Collatz予想のRubyによる実装と言い替え

LL Ringのキミならどう書く 2.0 ROUND 2鍋あり谷ありとか、Rubyによる回答が既に出ていたので昨日は別の言語で書いてしまったけど、ふと思い付いたのでやっぱりRubyで書いてみる。

そこでブロックですよ、ブロック。Rubyらしく、「非関数らしく」。

問題文の言い替えと、副作用の話

出題では、「ステップ数」という形で、つまり関数fに対する副作用のような形でgが定義されているから、そこを数学的に読みかえないといけない。それで、要は移した先が1になるまでの回数を数えればいいんでしょ、とやるのが「ふつう」だやな。

例えばこんな風になる。

Collatz予想

自然数n ≥ 1に対して次の数列ckを定義する。

  • c1 = n
  • ci+1 =
    • 1            if ci = 1
    • ci/2        if ci is even
    • 3ci + 1  if ci is odd

このとき、数列ckは必ず1に収束すると予想されている。

問題

あるnに対して、ck = 1となる最小のkg(n)とする。

1からnまでの自然数の中で、g(k)を最大とするような自然数kh(n)とする。

このとき、h(100)を求めよ。

こんな感じか。

Rubyによる「言い替えない」実装

でも、折角Rubyで、ALGOL系の記述ができるんだから、読みかえなくても副作用は副作用のままに書けてほしいよね。で、ブロックだ。イテレータをちょっと捻って見てみれば、関数値の計算過程で随時副作用を呼び起こすためのものと言ってもいいよね。

たぶん、オリジナルの問題文の言い回しに一番忠実な、素朴な実装はこんな感じになると思う。これは純粋関数型言語だと書くの難しいんじゃない?*1 ここで書いた関数fは、今はブロック付きで読んでるけどブロックなしで呼べば本当に問題文どおりの計算をする副作用が無い関数になるっていうのもうれしいところ。

Pythonだとgeneratorでもう少し綺麗に書けるのかもわからないけれど、でもRubyらしさ(=ブロック)を活かすとこうなるんじゃない? Rubyにはブロックがあって、関数型計算ではどうせ関数型言語には叶わないから、せめて、ALGOL系らしく。

 def f(n,&proc)
   image =
     if n == 1
       1
     elsif n%2 == 0
       f(n/2, &proc)
     else
       f(3*n+1, &proc)
     end

   proc.call image if proc

   image
 end

 def g(n)
   step = 0
   f(n) do
     step += 1
   end

   step
 end

 def h(n)
   g_values = (1..n).map{|i| [i, g(i)]}

   # [BUG] Enumerable#sort is unstable
   # max_value = g_values.sort{|x,y| x[1] <=> y[1]}.last[0]

   g_values.max {|x, y|
     order = (x[1] <=> y[1])
     order = (y[0] <=> x[0]) if order.zero?
     order
   }
 end

 puts h(ARGV.shift.to_i)

数学的変換とか要求しない「普通の人のための言語、Ruby」。だから、Rubyistはブロックですよ、ブロック。

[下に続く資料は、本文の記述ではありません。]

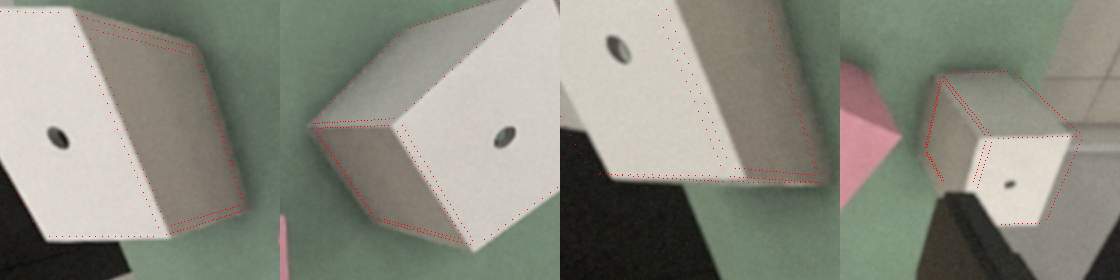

2006-07-13追記: Enumerable#sortが不安定ソートなのを忘れてた。g(18) = g(19) = 21なので、h(19)とか計算させるとどちらが返るか不定だった。御指摘感謝。


*1

関数型では難しかろうという挑戦にlethevertさんが「Concurrent Clean : L.L.Ring : Collatz予想の収束」で答えてくださった。流石、Concurrent Cleanの解はエレガント。そのエレガントさに飲まれて一瞬「やられた! 完敗」と思った。でも、今落ち着いて見てみたら「fで移して1になるところまでの回数を答えればいいんでしょ?」という「言い替えた」実装だ。

少なくとも私は純粋関数言語で「言い替えない」実装は書けないので、スーパーハカーの挑戦求む。